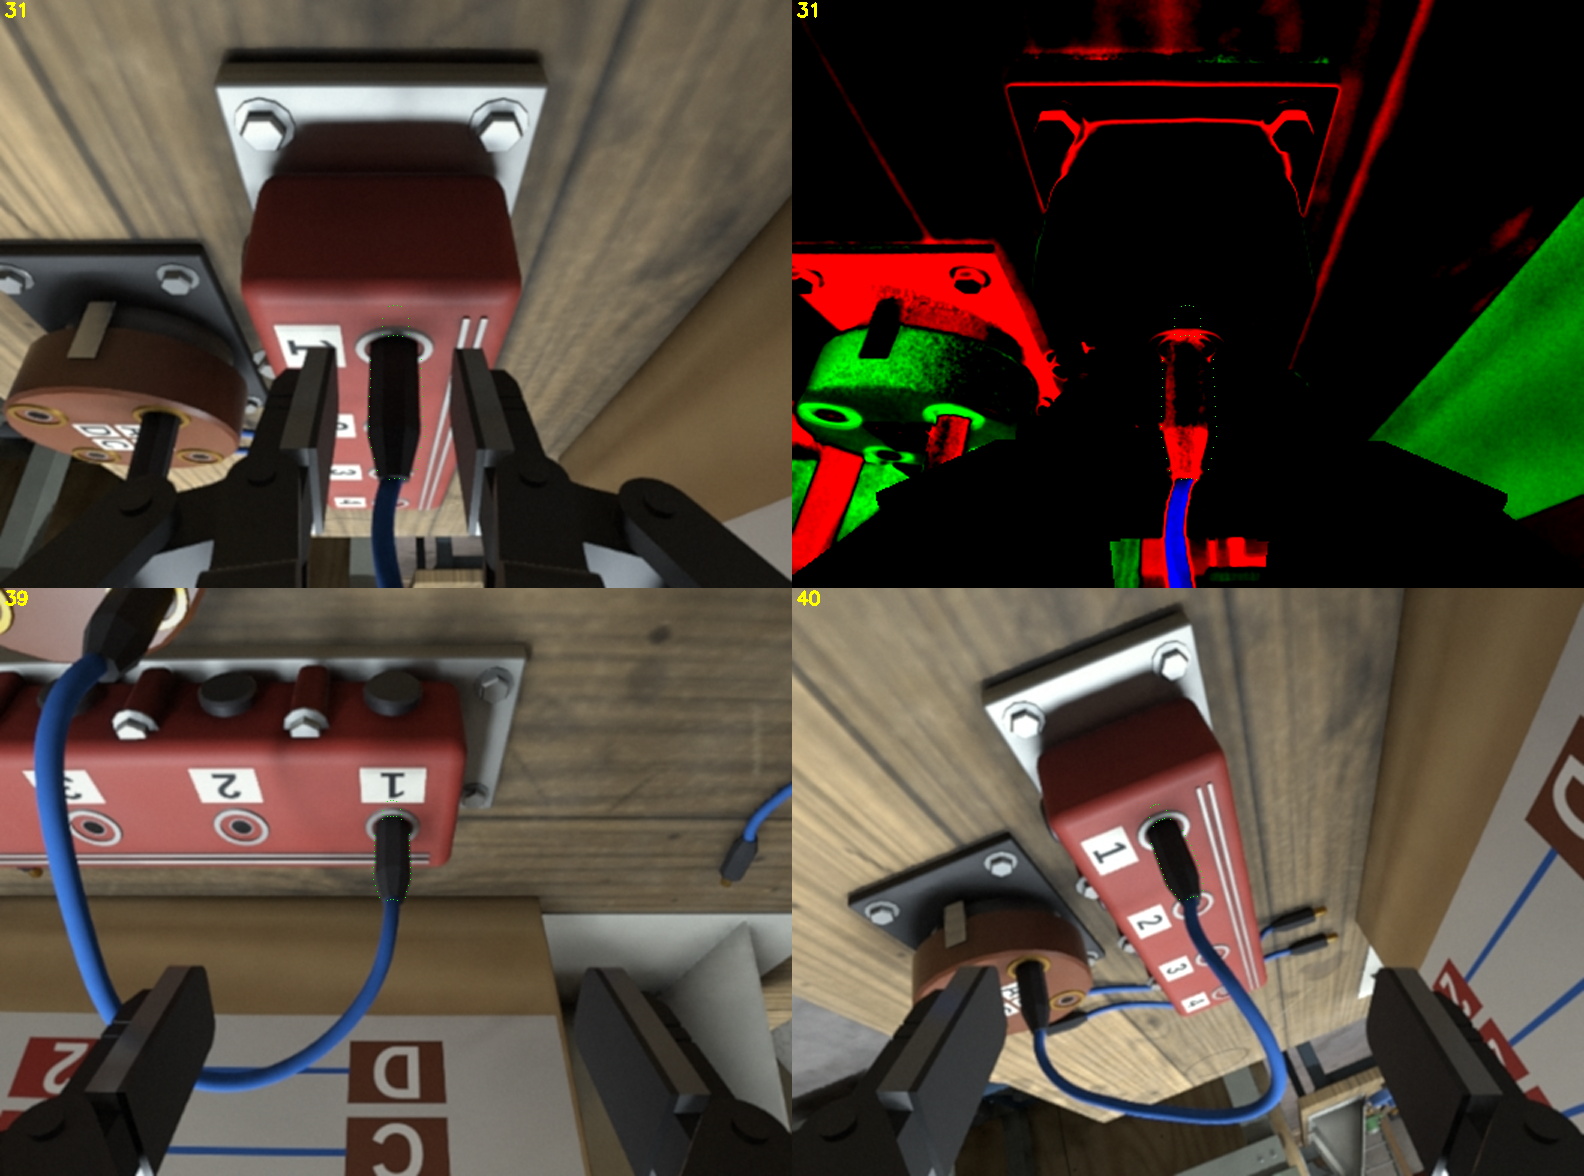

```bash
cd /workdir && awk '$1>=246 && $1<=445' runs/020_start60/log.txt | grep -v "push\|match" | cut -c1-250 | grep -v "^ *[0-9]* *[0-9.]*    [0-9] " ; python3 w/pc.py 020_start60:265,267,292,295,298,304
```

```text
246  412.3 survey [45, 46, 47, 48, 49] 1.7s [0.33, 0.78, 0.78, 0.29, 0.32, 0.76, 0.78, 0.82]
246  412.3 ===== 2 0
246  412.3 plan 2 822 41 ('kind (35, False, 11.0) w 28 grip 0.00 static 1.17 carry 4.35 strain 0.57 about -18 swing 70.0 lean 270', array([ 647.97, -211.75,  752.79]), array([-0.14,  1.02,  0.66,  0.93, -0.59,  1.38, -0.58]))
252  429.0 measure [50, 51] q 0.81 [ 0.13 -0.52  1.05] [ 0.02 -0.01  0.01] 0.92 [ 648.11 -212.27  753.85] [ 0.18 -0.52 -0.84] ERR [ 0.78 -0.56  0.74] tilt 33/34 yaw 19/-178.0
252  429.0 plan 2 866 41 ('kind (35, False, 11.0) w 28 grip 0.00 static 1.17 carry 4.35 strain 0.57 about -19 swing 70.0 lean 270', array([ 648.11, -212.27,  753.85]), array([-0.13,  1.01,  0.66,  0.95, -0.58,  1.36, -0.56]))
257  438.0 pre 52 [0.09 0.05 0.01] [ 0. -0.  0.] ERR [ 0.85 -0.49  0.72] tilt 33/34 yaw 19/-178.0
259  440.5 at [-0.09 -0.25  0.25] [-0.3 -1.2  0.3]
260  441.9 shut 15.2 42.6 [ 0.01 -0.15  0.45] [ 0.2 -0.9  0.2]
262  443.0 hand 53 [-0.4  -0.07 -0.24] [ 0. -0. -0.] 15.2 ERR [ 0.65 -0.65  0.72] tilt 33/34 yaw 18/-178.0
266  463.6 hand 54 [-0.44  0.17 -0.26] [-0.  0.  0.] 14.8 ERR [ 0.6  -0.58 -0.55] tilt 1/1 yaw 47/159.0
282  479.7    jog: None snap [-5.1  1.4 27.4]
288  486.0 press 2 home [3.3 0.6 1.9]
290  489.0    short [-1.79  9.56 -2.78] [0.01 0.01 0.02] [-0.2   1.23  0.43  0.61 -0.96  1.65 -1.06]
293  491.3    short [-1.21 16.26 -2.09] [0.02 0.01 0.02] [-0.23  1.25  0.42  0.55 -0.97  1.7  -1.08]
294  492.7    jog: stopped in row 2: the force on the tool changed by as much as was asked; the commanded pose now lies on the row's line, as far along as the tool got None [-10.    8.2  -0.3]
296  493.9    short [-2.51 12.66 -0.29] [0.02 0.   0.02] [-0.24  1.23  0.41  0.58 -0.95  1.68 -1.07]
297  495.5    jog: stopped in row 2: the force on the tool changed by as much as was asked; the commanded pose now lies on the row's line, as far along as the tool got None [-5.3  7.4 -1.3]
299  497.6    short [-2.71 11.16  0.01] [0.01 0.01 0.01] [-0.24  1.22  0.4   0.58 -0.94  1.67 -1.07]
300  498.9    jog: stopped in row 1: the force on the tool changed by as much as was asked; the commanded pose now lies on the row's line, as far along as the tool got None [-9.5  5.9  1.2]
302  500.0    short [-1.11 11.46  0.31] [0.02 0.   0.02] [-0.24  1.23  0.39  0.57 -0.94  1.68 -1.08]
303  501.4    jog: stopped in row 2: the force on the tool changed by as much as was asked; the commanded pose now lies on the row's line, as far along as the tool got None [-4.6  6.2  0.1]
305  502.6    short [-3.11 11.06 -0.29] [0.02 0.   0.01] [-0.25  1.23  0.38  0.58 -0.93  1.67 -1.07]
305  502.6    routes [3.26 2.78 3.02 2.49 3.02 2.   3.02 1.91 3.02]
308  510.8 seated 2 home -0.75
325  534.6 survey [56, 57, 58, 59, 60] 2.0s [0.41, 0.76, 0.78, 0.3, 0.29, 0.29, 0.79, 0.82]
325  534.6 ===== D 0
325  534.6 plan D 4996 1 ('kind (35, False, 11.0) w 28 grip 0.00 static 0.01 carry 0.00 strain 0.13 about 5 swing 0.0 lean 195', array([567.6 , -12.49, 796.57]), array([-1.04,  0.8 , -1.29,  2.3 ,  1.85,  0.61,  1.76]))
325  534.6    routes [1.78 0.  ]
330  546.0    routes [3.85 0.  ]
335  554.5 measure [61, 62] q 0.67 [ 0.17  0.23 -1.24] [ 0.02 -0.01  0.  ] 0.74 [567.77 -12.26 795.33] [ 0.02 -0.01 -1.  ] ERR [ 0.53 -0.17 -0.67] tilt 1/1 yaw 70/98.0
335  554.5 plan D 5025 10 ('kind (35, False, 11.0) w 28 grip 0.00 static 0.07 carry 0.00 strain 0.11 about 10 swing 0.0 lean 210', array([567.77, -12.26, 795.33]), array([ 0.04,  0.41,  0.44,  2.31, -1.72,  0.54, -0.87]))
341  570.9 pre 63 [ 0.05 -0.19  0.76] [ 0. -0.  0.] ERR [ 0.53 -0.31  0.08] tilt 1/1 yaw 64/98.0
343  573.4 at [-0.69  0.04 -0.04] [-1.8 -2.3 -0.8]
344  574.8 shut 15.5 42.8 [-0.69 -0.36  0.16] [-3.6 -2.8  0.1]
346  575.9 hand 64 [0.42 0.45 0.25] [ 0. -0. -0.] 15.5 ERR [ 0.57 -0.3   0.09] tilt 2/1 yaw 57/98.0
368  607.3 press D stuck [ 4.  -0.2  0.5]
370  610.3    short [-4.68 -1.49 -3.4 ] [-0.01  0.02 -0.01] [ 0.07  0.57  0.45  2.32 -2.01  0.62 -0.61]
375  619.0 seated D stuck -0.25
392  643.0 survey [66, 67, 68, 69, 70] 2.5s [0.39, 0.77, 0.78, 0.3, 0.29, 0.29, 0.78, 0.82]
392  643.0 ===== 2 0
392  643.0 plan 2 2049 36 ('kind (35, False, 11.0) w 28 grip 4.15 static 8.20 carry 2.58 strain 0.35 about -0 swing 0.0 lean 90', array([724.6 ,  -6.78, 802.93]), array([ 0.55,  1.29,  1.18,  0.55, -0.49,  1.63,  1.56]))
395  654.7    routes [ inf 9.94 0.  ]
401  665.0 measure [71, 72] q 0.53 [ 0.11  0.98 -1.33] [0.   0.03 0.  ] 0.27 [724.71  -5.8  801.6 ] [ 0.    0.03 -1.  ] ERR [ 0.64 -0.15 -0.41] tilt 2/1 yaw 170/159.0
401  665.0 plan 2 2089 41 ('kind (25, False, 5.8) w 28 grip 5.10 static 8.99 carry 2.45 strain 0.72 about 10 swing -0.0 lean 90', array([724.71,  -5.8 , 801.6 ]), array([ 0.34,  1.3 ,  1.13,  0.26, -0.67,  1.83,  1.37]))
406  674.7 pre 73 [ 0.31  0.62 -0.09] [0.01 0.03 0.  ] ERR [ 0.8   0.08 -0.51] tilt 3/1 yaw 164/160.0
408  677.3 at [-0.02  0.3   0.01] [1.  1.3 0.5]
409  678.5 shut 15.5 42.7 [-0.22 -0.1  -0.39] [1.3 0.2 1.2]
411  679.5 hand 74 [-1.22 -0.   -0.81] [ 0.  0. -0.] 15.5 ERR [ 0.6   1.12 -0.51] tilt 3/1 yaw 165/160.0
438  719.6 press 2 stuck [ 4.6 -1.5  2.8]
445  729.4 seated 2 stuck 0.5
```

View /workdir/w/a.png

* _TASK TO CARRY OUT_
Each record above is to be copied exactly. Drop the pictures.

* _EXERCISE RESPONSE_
```bash
cd /workdir && awk '$1>=246 && $1<=445' runs/020_start60/log.txt | grep -v "push\|match" | cut -c1-250 | grep -v "^ *[0-9]* *[0-9.]*    [0-9] " ; python3 w/pc.py 020_start60:265,267,292,295,298,304
```

```text
246  412.3 survey [45, 46, 47, 48, 49] 1.7s [0.33, 0.78, 0.78, 0.29, 0.32, 0.76, 0.78, 0.82]
246  412.3 ===== 2 0
246  412.3 plan 2 822 41 ('kind (35, False, 11.0) w 28 grip 0.00 static 1.17 carry 4.35 strain 0.57 about -18 swing 70.0 lean 270', array([ 647.97, -211.75,  752.79]), array([-0.14,  1.02,  0.66,  0.93, -0.59,  1.38, -0.58]))
252  429.0 measure [50, 51] q 0.81 [ 0.13 -0.52  1.05] [ 0.02 -0.01  0.01] 0.92 [ 648.11 -212.27  753.85] [ 0.18 -0.52 -0.84] ERR [ 0.78 -0.56  0.74] tilt 33/34 yaw 19/-178.0
252  429.0 plan 2 866 41 ('kind (35, False, 11.0) w 28 grip 0.00 static 1.17 carry 4.35 strain 0.57 about -19 swing 70.0 lean 270', array([ 648.11, -212.27,  753.85]), array([-0.13,  1.01,  0.66,  0.95, -0.58,  1.36, -0.56]))
257  438.0 pre 52 [0.09 0.05 0.01] [ 0. -0.  0.] ERR [ 0.85 -0.49  0.72] tilt 33/34 yaw 19/-178.0
259  440.5 at [-0.09 -0.25  0.25] [-0.3 -1.2  0.3]
260  441.9 shut 15.2 42.6 [ 0.01 -0.15  0.45] [ 0.2 -0.9  0.2]
262  443.0 hand 53 [-0.4  -0.07 -0.24] [ 0. -0. -0.] 15.2 ERR [ 0.65 -0.65  0.72] tilt 33/34 yaw 18/-178.0
266  463.6 hand 54 [-0.44  0.17 -0.26] [-0.  0.  0.] 14.8 ERR [ 0.6  -0.58 -0.55] tilt 1/1 yaw 47/159.0
282  479.7    jog: None snap [-5.1  1.4 27.4]
288  486.0 press 2 home [3.3 0.6 1.9]
290  489.0    short [-1.79  9.56 -2.78] [0.01 0.01 0.02] [-0.2   1.23  0.43  0.61 -0.96  1.65 -1.06]
293  491.3    short [-1.21 16.26 -2.09] [0.02 0.01 0.02] [-0.23  1.25  0.42  0.55 -0.97  1.7  -1.08]
294  492.7    jog: stopped in row 2: the force on the tool changed by as much as was asked; the commanded pose now lies on the row's line, as far along as the tool got None [-10.    8.2  -0.3]
296  493.9    short [-2.51 12.66 -0.29] [0.02 0.   0.02] [-0.24  1.23  0.41  0.58 -0.95  1.68 -1.07]
297  495.5    jog: stopped in row 2: the force on the tool changed by as much as was asked; the commanded pose now lies on the row's line, as far along as the tool got None [-5.3  7.4 -1.3]
299  497.6    short [-2.71 11.16  0.01] [0.01 0.01 0.01] [-0.24  1.22  0.4   0.58 -0.94  1.67 -1.07]
300  498.9    jog: stopped in row 1: the force on the tool changed by as much as was asked; the commanded pose now lies on the row's line, as far along as the tool got None [-9.5  5.9  1.2]
302  500.0    short [-1.11 11.46  0.31] [0.02 0.   0.02] [-0.24  1.23  0.39  0.57 -0.94  1.68 -1.08]
303  501.4    jog: stopped in row 2: the force on the tool changed by as much as was asked; the commanded pose now lies on the row's line, as far along as the tool got None [-4.6  6.2  0.1]
305  502.6    short [-3.11 11.06 -0.29] [0.02 0.   0.01] [-0.25  1.23  0.38  0.58 -0.93  1.67 -1.07]
305  502.6    routes [3.26 2.78 3.02 2.49 3.02 2.   3.02 1.91 3.02]
308  510.8 seated 2 home -0.75
325  534.6 survey [56, 57, 58, 59, 60] 2.0s [0.41, 0.76, 0.78, 0.3, 0.29, 0.29, 0.79, 0.82]
325  534.6 ===== D 0
325  534.6 plan D 4996 1 ('kind (35, False, 11.0) w 28 grip 0.00 static 0.01 carry 0.00 strain 0.13 about 5 swing 0.0 lean 195', array([567.6 , -12.49, 796.57]), array([-1.04,  0.8 , -1.29,  2.3 ,  1.85,  0.61,  1.76]))
325  534.6    routes [1.78 0.  ]
330  546.0    routes [3.85 0.  ]
335  554.5 measure [61, 62] q 0.67 [ 0.17  0.23 -1.24] [ 0.02 -0.01  0.  ] 0.74 [567.77 -12.26 795.33] [ 0.02 -0.01 -1.  ] ERR [ 0.53 -0.17 -0.67] tilt 1/1 yaw 70/98.0
335  554.5 plan D 5025 10 ('kind (35, False, 11.0) w 28 grip 0.00 static 0.07 carry 0.00 strain 0.11 about 10 swing 0.0 lean 210', array([567.77, -12.26, 795.33]), array([ 0.04,  0.41,  0.44,  2.31, -1.72,  0.54, -0.87]))
341  570.9 pre 63 [ 0.05 -0.19  0.76] [ 0. -0.  0.] ERR [ 0.53 -0.31  0.08] tilt 1/1 yaw 64/98.0
343  573.4 at [-0.69  0.04 -0.04] [-1.8 -2.3 -0.8]
344  574.8 shut 15.5 42.8 [-0.69 -0.36  0.16] [-3.6 -2.8  0.1]
346  575.9 hand 64 [0.42 0.45 0.25] [ 0. -0. -0.] 15.5 ERR [ 0.57 -0.3   0.09] tilt 2/1 yaw 57/98.0
368  607.3 press D stuck [ 4.  -0.2  0.5]
370  610.3    short [-4.68 -1.49 -3.4 ] [-0.01  0.02 -0.01] [ 0.07  0.57  0.45  2.32 -2.01  0.62 -0.61]
375  619.0 seated D stuck -0.25
392  643.0 survey [66, 67, 68, 69, 70] 2.5s [0.39, 0.77, 0.78, 0.3, 0.29, 0.29, 0.78, 0.82]
392  643.0 ===== 2 0
392  643.0 plan 2 2049 36 ('kind (35, False, 11.0) w 28 grip 4.15 static 8.20 carry 2.58 strain 0.35 about -0 swing 0.0 lean 90', array([724.6 ,  -6.78, 802.93]), array([ 0.55,  1.29,  1.18,  0.55, -0.49,  1.63,  1.56]))
395  654.7    routes [ inf 9.94 0.  ]
401  665.0 measure [71, 72] q 0.53 [ 0.11  0.98 -1.33] [0.   0.03 0.  ] 0.27 [724.71  -5.8  801.6 ] [ 0.    0.03 -1.  ] ERR [ 0.64 -0.15 -0.41] tilt 2/1 yaw 170/159.0
401  665.0 plan 2 2089 41 ('kind (25, False, 5.8) w 28 grip 5.10 static 8.99 carry 2.45 strain 0.72 about 10 swing -0.0 lean 90', array([724.71,  -5.8 , 801.6 ]), array([ 0.34,  1.3 ,  1.13,  0.26, -0.67,  1.83,  1.37]))
406  674.7 pre 73 [ 0.31  0.62 -0.09] [0.01 0.03 0.  ] ERR [ 0.8   0.08 -0.51] tilt 3/1 yaw 164/160.0
408  677.3 at [-0.02  0.3   0.01] [1.  1.3 0.5]
409  678.5 shut 15.5 42.7 [-0.22 -0.1  -0.39] [1.3 0.2 1.2]
411  679.5 hand 74 [-1.22 -0.   -0.81] [ 0.  0. -0.] 15.5 ERR [ 0.6   1.12 -0.51] tilt 3/1 yaw 165/160.0
438  719.6 press 2 stuck [ 4.6 -1.5  2.8]
445  729.4 seated 2 stuck 0.5
```

View /workdir/w/a.png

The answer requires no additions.